Antonio y yo empezamos en el instituto juntos, y aunque era costumbre que una vez empezaras a estudiar en el instituto, pasabas al pabellón de los mayores, parece ser que tanto Antonio, como Dominguito, Millán y yo, no dábamos la pinta de mayores y permanecimos los cuatro en el pabellón de párvulos, con sus ventajas y sus inconvenientes. Esta experiencia compartida, que duró todo el curso, probablemente nos unió un poco más. A este grupo se unía, con vocación de liderazgo, el amigo Juan José Gil, capítulo aparte en cualquier rememoración que pueda hacer de aquella época. La relación con cada uno de ellos era fraternal, pero diferente, como supongo pasará en cualquier familia con varios hermanos.

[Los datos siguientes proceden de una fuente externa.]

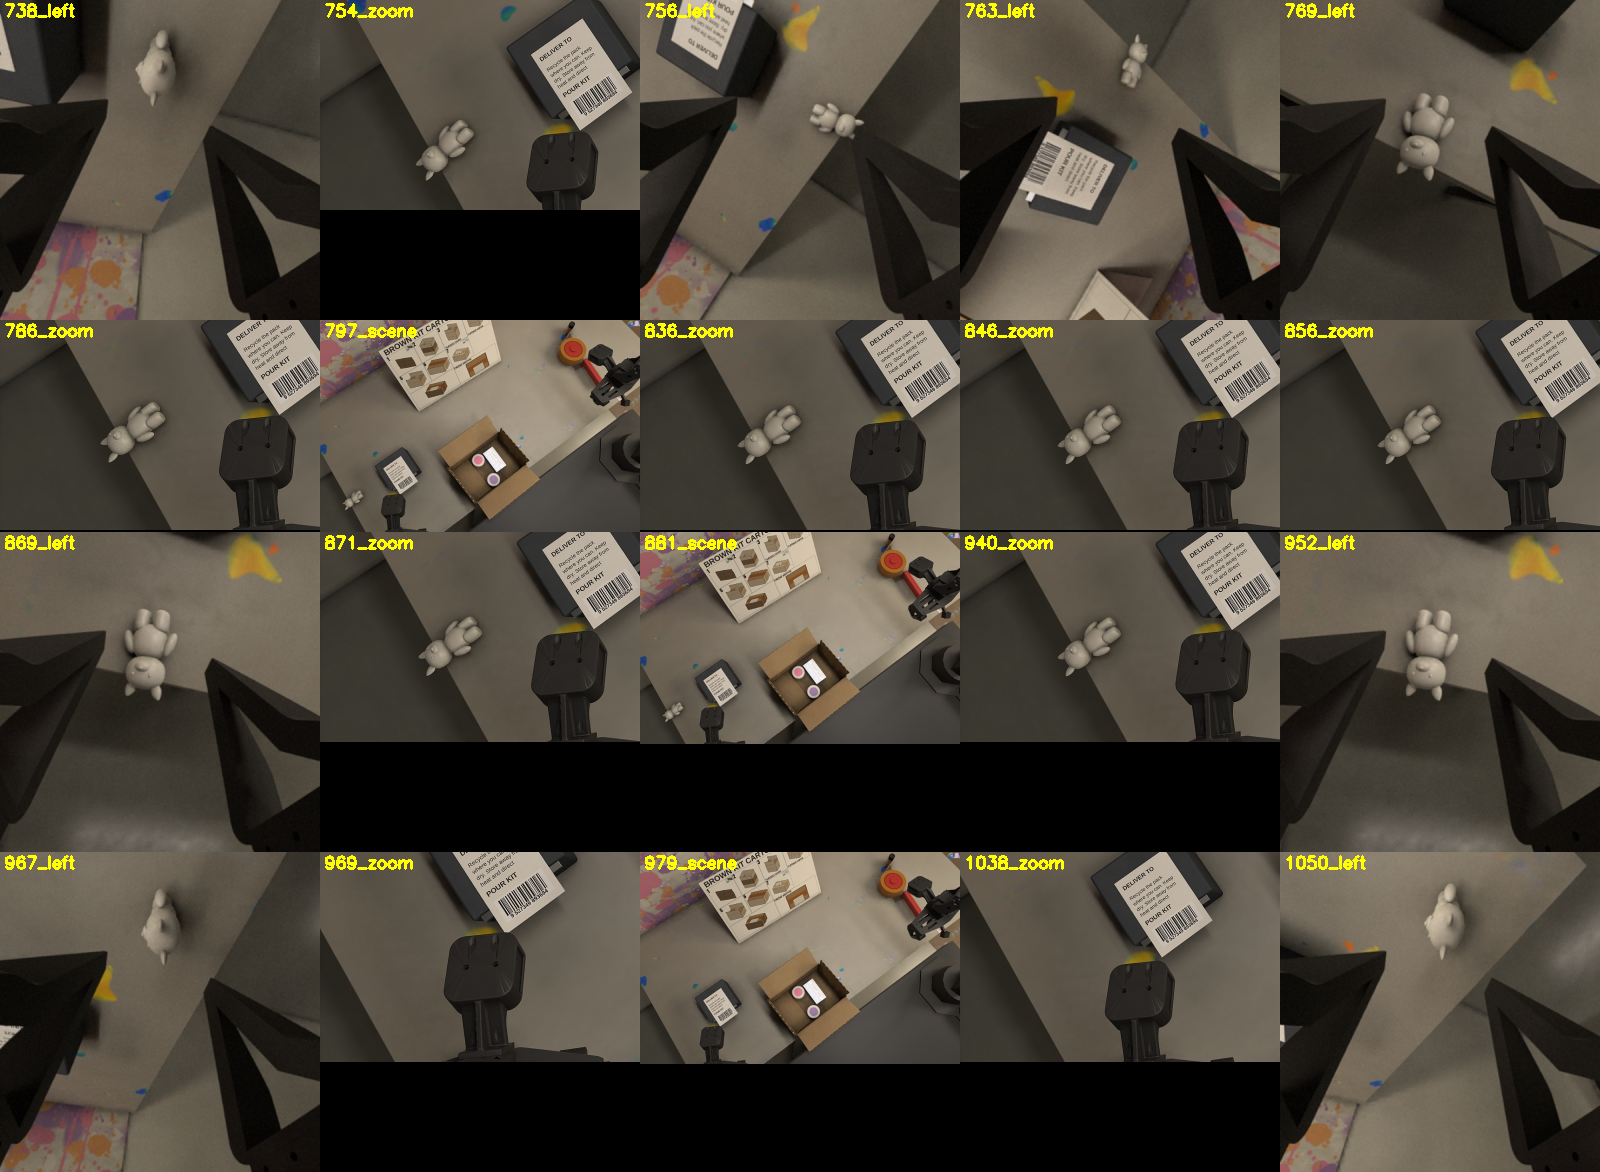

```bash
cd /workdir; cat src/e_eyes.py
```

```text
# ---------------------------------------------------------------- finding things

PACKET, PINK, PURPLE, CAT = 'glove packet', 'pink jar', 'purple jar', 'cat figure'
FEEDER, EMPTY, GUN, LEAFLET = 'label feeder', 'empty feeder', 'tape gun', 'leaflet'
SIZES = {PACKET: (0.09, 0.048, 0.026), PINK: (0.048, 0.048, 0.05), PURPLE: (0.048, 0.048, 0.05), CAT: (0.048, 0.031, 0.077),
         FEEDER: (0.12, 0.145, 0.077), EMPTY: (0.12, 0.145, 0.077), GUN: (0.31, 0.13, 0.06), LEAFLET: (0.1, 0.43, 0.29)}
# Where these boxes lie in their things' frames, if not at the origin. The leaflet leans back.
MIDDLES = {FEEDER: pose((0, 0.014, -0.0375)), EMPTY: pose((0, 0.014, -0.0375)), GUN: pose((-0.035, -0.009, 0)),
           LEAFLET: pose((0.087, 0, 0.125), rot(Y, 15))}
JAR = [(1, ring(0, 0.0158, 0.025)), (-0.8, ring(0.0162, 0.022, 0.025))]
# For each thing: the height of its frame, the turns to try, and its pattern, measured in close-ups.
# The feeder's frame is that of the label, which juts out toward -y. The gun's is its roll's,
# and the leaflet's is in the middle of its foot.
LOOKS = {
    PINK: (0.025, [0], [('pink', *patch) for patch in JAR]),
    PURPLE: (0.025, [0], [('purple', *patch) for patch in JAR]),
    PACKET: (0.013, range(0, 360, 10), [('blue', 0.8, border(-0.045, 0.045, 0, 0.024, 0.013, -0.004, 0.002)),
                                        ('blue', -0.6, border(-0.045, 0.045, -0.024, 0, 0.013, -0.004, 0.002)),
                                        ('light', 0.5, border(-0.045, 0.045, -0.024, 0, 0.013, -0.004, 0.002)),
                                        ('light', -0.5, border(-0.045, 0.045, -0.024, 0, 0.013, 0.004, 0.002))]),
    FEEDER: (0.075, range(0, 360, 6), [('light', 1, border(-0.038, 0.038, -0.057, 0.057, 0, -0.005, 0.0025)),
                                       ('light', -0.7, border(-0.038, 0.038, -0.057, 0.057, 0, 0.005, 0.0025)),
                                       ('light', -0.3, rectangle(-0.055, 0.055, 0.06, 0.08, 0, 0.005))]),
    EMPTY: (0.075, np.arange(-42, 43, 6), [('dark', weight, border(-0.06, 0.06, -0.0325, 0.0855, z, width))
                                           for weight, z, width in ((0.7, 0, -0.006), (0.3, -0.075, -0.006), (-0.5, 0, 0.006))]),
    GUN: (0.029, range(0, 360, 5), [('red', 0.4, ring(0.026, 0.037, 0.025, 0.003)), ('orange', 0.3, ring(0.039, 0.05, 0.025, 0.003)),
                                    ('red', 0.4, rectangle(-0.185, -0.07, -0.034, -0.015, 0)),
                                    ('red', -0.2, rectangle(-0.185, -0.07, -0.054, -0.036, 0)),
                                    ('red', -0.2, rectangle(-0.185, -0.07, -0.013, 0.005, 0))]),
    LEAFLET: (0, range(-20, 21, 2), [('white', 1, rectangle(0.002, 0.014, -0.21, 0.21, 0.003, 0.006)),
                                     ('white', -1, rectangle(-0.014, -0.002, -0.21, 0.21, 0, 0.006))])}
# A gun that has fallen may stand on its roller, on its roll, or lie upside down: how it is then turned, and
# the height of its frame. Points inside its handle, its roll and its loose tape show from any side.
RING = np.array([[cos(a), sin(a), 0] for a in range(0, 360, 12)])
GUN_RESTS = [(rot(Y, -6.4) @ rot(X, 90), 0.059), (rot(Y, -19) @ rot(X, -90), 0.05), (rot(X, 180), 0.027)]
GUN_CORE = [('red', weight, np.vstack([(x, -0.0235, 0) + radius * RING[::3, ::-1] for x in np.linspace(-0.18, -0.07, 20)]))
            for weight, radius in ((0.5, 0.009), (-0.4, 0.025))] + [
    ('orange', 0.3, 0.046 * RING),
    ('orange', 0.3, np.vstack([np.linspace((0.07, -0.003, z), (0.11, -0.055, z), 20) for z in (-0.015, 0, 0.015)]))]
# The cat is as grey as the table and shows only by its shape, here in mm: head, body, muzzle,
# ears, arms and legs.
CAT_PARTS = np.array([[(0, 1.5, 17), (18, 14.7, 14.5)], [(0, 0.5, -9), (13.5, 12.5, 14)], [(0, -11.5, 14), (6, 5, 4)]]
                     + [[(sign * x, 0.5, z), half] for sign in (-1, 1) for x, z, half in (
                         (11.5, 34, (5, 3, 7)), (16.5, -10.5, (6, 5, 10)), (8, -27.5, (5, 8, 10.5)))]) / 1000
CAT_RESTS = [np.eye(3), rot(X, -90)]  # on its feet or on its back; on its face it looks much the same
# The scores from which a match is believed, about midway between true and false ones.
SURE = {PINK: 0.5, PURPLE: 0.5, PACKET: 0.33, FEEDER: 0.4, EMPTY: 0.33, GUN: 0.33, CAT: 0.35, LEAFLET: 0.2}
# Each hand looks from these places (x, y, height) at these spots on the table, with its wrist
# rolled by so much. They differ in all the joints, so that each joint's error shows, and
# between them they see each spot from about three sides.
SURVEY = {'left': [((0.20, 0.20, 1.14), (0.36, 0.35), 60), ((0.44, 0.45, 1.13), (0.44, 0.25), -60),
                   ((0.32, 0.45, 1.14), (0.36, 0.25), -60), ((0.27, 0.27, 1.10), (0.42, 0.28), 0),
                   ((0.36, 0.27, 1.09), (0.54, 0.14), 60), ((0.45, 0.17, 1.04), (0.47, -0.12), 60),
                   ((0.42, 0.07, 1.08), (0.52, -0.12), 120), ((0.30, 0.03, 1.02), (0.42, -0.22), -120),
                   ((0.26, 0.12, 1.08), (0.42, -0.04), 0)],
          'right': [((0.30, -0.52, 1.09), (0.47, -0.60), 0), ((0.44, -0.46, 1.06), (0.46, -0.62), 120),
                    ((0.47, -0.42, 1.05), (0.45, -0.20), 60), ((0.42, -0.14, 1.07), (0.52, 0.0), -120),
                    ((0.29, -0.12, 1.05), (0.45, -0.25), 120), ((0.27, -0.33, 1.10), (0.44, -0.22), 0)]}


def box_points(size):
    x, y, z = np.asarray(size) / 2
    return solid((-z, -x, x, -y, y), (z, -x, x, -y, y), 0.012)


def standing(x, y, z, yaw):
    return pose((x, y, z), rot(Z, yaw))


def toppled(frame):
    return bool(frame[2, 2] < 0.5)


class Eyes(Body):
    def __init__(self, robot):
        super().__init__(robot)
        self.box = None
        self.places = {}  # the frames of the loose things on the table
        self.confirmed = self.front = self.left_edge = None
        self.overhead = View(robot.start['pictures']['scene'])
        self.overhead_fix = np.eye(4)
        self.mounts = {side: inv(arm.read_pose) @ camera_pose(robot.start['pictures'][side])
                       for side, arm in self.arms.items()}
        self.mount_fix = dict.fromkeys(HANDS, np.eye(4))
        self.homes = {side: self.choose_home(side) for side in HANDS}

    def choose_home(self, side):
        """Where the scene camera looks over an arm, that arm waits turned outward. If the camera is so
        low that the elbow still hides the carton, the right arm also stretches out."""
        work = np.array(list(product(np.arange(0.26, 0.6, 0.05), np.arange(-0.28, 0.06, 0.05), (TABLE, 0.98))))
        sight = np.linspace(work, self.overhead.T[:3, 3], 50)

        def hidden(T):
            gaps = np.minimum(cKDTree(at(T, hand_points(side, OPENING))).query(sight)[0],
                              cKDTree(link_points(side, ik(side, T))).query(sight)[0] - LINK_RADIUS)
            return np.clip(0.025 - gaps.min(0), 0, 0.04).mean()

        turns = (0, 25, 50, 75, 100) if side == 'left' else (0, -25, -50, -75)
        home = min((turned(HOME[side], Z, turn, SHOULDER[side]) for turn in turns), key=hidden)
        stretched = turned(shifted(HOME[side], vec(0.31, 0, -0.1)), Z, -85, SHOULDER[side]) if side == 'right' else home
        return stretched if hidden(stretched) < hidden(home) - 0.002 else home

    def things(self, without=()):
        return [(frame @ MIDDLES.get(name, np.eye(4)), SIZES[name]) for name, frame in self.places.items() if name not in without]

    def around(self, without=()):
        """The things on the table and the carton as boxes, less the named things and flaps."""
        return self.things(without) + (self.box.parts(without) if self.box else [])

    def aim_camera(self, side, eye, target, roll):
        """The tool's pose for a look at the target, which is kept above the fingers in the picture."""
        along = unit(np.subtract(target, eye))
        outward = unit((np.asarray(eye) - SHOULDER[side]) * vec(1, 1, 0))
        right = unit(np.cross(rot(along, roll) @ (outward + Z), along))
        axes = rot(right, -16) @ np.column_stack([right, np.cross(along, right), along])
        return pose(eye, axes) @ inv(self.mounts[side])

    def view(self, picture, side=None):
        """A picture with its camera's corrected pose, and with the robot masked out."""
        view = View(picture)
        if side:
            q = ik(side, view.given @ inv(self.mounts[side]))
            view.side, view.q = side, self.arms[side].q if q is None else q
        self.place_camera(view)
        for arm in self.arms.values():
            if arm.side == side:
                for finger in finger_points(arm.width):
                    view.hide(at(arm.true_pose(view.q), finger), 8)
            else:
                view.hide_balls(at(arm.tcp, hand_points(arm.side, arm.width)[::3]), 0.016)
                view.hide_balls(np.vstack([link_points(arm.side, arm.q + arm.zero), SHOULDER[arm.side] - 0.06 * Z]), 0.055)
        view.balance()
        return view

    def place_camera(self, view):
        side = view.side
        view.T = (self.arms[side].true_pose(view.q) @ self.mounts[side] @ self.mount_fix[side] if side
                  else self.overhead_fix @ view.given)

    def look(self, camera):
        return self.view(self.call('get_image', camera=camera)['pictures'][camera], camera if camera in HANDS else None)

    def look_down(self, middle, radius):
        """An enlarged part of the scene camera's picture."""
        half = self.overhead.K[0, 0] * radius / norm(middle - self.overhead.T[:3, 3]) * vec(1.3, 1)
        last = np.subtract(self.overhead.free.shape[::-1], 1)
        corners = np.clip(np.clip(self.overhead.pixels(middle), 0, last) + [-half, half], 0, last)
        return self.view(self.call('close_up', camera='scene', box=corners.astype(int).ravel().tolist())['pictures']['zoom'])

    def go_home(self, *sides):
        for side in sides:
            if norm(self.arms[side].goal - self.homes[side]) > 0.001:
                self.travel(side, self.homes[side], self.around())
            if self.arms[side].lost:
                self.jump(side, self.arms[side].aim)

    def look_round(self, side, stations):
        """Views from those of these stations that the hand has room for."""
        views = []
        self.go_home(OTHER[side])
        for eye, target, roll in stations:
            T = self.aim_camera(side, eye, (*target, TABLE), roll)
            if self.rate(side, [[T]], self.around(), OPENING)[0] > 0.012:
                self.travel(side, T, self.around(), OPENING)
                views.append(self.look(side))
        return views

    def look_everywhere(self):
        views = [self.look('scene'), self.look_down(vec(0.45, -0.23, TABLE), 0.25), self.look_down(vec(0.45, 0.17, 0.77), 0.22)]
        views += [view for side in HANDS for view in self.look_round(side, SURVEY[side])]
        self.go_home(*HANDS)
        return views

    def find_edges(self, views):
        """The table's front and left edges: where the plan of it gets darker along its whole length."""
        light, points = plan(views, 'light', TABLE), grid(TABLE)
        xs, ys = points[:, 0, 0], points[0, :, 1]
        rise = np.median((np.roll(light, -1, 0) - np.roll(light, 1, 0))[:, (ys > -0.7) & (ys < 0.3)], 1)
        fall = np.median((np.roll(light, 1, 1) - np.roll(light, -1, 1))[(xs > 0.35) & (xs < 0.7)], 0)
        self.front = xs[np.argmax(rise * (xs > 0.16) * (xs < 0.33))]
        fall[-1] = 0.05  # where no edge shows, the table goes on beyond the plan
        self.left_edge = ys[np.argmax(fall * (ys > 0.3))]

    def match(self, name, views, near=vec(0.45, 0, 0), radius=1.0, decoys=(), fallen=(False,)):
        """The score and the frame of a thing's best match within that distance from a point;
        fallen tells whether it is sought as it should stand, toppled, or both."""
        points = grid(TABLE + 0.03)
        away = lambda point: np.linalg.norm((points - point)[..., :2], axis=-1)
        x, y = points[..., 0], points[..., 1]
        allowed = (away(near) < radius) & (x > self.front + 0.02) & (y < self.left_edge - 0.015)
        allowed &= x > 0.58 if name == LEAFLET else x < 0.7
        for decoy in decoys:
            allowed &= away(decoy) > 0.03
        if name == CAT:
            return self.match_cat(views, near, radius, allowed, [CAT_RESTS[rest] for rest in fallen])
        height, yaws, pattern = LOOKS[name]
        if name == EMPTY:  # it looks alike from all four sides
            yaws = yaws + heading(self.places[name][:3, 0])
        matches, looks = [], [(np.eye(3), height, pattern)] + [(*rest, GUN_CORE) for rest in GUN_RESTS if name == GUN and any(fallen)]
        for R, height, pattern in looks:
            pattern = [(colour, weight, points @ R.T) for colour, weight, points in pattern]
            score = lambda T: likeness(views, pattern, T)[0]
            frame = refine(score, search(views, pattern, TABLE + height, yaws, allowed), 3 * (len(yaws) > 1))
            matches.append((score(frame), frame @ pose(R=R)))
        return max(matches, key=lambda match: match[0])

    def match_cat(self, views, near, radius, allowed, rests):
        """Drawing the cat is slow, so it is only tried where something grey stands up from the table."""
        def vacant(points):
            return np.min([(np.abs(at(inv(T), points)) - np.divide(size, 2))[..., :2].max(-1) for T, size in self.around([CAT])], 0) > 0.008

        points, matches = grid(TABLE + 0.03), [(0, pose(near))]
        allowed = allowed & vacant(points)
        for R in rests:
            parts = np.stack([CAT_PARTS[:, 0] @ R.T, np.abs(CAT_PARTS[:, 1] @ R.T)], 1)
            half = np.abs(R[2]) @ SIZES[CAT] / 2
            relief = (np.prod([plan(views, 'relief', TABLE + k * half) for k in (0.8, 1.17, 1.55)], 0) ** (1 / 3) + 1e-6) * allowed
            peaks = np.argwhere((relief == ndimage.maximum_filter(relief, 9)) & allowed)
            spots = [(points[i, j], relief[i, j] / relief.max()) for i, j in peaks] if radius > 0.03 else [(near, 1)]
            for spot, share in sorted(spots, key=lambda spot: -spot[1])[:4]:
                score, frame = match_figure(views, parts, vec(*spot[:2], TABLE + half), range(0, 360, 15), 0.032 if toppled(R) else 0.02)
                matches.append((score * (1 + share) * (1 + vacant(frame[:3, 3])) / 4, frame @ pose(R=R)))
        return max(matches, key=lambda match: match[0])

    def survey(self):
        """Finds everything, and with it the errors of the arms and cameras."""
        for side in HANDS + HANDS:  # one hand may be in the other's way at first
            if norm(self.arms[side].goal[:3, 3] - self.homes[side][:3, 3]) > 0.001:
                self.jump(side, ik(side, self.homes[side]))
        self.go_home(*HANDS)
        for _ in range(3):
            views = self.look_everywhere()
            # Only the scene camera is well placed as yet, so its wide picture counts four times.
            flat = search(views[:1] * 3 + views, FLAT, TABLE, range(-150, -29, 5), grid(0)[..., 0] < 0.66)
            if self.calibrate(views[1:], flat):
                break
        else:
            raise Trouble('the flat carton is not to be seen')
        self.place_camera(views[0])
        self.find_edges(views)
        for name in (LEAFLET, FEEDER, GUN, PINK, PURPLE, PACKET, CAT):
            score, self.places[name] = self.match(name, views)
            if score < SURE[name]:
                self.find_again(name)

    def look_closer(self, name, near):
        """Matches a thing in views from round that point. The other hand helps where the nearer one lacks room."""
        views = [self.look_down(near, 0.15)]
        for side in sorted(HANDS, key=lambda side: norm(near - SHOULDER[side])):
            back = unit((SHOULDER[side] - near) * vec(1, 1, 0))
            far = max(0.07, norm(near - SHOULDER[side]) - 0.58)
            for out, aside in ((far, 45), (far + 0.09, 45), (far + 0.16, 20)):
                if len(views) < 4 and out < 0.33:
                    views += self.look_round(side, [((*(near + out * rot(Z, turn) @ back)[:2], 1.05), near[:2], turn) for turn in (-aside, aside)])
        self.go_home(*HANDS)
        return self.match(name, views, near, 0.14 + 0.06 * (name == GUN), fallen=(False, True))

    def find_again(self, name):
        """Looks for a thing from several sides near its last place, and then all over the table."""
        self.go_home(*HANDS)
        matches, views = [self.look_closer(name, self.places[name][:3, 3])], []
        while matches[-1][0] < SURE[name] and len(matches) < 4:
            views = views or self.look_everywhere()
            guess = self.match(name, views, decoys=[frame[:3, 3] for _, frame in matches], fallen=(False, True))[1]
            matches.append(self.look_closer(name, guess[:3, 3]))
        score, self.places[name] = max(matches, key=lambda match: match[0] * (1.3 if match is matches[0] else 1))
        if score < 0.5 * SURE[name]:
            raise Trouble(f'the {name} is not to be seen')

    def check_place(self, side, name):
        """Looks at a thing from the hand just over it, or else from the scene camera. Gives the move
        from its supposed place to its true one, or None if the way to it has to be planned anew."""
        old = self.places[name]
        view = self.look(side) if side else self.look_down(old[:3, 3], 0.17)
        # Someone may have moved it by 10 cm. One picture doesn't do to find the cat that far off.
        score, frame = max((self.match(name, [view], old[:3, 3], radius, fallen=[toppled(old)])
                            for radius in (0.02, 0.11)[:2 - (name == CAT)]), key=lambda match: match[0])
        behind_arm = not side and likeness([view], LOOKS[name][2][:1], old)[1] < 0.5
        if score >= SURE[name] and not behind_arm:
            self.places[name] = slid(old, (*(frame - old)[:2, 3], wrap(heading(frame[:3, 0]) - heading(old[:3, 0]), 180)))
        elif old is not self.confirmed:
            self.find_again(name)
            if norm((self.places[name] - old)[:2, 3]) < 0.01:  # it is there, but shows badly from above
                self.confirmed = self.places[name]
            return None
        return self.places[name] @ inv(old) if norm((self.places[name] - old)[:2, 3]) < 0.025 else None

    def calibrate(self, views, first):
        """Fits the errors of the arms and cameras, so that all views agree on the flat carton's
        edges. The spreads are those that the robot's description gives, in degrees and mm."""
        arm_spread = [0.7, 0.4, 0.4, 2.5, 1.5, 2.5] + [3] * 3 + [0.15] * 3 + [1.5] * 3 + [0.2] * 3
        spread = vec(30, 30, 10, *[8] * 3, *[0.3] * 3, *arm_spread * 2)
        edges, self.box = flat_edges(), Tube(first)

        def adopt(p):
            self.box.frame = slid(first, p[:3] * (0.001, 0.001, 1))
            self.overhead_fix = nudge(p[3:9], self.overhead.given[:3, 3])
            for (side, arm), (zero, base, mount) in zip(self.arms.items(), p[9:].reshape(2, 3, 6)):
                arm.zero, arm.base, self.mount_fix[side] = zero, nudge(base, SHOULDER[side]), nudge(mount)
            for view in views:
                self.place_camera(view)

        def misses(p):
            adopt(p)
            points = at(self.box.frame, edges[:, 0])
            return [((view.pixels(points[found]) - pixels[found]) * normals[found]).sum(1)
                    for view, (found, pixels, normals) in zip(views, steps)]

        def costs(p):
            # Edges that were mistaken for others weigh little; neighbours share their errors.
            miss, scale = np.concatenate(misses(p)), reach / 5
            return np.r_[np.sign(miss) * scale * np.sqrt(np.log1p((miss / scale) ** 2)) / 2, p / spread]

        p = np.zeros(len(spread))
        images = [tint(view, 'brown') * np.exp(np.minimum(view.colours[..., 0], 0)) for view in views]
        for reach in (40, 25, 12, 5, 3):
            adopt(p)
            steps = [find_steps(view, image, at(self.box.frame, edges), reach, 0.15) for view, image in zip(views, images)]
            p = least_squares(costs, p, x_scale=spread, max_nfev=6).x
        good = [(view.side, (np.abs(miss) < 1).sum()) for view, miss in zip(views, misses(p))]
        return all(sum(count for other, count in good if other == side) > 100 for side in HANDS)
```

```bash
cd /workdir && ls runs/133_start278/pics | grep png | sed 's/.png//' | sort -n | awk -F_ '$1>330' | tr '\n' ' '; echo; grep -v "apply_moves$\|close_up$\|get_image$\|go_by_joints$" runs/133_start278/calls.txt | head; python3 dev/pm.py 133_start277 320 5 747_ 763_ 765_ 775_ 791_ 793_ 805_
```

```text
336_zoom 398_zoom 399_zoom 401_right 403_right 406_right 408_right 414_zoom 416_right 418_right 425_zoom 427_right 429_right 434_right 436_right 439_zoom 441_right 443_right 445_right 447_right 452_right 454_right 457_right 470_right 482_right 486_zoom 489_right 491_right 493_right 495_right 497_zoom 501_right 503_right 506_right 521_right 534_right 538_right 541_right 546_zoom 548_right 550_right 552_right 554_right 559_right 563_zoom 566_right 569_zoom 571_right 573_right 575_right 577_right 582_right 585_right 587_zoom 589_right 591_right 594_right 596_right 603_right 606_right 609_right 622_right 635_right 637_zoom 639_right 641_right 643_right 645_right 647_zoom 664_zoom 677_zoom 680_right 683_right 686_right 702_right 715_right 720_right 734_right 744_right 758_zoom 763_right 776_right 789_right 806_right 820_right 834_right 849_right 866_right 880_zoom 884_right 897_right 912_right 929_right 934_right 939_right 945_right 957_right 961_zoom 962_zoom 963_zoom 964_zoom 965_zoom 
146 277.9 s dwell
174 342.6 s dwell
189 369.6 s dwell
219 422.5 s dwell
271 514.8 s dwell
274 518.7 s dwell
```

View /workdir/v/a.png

Y hablando de hermanos. Recuerdo que los dos hermanos Suárez Pardo tendían a pelearse por cualquier nimiedad. Cuando hablo de peleas no me refiero a discusiones verbales, sino a auténtico intercambio de puñetazos, patadas, cabezazos e insultos. Me llamaba la atención que José, el mayor, que casi siempre salía perdiendo en el intercambio de golpes, a la hora de insultar a su hermano, aparte del mote, que no voy a reproducir, solía soltar con voz de trueno y mucha mala leche: ¡Hijo de puta! A lo que Antonio, partiéndose de risa, solía replicar ¡Gilipollas, que somos hermanos! Y José contestaba con cara de extrañeza: ¿Qué tendrá eso que ver? Con el tiempo, he descubierto que José tenía razón en desligar a las madres de ese insulto.
En 1991 recibí en mi casa una llamada de teléfono, se trataba de Antonio que estaba en Las Palmas por motivos profesionales y había recordado que su amigo Miguel Angel se había venido a vivir a Canarias. Consultó la Guía de Telefónica y allí encontró mi número, probó a llamar y así me localizó. Estuvo varios días aquí y pudimos compartir muchos momentos, recordar amigos, anécdotas, pero desgraciadamente no se pudo recuperar aquella complicidad que teníamos de chavales. El tiempo, mis circunstancias personales del momento y el hecho de que habíamos recorrido un trecho de nuestra vida cada uno por su lado, probablemente fueron barreras infranqueables. Tan es así, que cuando le recuerdo, siempre me viene a la mente el Antonio preadolescente y no el brigada de aviación que me visitó en Las Palmas.
Y junto con esa imagen de mi amigo Antonio, como a Jorge Manrique, me suben del corazón lágrimas de nostalgia hasta los ojos.